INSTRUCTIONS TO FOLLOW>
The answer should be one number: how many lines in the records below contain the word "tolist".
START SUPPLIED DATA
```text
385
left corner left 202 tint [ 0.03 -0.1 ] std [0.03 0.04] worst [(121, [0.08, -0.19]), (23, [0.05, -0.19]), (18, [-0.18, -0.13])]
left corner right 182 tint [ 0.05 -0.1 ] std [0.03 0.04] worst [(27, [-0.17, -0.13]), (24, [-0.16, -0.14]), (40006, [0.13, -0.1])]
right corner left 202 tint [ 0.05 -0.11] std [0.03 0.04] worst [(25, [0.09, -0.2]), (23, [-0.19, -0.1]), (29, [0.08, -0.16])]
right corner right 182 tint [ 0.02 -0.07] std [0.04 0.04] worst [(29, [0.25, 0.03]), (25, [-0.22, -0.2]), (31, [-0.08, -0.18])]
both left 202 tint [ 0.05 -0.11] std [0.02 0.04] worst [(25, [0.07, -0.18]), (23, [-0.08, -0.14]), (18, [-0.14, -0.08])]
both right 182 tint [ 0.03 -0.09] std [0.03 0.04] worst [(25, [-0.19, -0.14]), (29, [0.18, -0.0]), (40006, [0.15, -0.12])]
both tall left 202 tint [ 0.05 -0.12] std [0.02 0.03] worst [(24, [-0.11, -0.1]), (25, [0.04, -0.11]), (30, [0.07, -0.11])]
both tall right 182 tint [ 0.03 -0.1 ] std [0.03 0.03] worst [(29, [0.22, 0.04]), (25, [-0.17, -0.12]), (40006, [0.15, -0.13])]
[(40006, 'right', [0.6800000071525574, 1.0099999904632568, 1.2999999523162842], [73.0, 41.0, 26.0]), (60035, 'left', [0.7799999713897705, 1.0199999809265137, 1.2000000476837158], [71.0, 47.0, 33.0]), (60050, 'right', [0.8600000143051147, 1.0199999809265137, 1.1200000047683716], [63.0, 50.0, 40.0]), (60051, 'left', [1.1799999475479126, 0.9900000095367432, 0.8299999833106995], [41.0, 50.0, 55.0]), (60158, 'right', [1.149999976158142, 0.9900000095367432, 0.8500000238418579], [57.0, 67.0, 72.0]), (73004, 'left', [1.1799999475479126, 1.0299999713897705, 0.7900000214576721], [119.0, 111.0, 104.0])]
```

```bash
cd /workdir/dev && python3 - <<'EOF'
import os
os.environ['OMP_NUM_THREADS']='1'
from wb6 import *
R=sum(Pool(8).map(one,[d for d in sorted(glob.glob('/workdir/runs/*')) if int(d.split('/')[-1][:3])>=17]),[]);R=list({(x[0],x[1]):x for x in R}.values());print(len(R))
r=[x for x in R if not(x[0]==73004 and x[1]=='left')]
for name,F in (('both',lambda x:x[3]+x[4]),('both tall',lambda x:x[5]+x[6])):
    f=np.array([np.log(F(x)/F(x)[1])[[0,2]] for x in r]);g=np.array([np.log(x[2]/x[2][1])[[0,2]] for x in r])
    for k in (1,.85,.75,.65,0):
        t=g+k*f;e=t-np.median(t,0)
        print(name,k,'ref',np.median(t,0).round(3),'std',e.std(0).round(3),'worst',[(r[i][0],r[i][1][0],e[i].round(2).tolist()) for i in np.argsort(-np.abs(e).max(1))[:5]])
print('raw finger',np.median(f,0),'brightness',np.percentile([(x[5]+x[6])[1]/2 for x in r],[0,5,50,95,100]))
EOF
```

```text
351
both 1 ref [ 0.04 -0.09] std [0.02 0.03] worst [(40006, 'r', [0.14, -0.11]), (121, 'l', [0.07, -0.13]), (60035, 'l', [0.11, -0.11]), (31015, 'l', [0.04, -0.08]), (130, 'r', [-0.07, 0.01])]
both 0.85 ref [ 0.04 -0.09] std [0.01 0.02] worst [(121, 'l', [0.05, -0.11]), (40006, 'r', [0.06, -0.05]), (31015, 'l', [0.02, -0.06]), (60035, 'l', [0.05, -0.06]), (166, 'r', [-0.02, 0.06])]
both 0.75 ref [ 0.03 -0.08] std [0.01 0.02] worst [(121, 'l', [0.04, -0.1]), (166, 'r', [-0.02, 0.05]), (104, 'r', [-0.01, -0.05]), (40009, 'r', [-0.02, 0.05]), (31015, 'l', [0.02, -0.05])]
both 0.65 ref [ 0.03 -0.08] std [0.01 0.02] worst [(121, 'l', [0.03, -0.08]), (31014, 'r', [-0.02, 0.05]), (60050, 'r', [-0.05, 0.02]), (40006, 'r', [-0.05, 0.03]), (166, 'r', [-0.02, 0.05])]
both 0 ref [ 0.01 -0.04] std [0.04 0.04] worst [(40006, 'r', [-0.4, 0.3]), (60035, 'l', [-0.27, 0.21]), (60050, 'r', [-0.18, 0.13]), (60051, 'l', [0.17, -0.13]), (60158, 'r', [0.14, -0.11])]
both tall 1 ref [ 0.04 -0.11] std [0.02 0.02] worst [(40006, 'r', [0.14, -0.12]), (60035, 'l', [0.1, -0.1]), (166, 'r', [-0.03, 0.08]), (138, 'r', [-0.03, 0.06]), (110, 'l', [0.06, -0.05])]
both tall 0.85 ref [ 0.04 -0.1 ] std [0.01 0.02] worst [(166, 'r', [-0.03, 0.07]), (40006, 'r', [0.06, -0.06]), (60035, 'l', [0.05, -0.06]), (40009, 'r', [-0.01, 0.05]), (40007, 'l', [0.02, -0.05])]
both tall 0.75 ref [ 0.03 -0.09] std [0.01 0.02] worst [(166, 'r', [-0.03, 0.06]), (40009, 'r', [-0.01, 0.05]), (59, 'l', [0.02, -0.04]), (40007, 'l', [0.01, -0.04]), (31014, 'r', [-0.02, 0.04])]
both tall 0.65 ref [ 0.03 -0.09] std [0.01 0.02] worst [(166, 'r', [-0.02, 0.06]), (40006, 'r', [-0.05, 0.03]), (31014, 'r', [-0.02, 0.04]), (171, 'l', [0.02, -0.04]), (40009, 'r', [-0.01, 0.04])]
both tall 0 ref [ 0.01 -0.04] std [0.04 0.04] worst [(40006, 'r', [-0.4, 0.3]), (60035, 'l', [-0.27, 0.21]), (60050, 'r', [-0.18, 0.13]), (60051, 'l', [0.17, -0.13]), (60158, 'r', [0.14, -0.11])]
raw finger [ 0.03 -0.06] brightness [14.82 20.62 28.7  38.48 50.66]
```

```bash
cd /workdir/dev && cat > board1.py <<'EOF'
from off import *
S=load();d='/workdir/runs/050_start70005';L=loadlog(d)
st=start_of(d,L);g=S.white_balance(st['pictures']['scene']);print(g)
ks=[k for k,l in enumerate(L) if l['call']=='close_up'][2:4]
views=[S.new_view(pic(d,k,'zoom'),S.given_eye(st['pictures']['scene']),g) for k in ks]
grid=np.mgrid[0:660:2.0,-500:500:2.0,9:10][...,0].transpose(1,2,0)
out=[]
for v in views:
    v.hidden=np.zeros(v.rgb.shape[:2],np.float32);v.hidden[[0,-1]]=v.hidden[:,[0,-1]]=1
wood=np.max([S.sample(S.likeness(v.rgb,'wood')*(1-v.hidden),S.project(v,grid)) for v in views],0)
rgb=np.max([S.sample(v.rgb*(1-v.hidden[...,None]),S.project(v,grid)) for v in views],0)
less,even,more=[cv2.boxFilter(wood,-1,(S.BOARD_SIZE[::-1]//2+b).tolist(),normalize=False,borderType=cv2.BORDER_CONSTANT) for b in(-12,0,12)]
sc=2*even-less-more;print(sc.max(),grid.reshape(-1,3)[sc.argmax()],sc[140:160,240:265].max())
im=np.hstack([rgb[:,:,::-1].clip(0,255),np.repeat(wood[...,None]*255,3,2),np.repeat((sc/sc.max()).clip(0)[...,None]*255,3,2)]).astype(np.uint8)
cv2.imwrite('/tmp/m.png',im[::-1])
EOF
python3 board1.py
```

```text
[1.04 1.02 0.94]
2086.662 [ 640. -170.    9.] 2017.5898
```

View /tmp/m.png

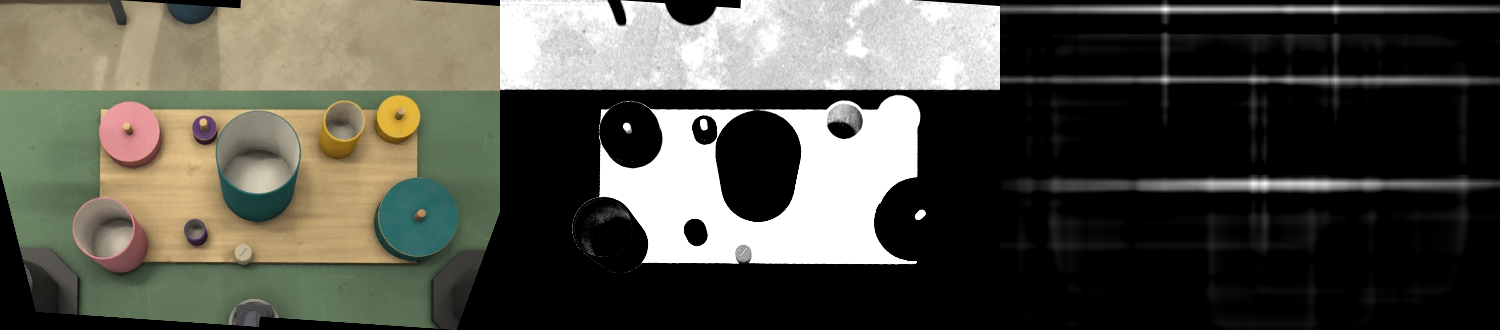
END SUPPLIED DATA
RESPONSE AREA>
2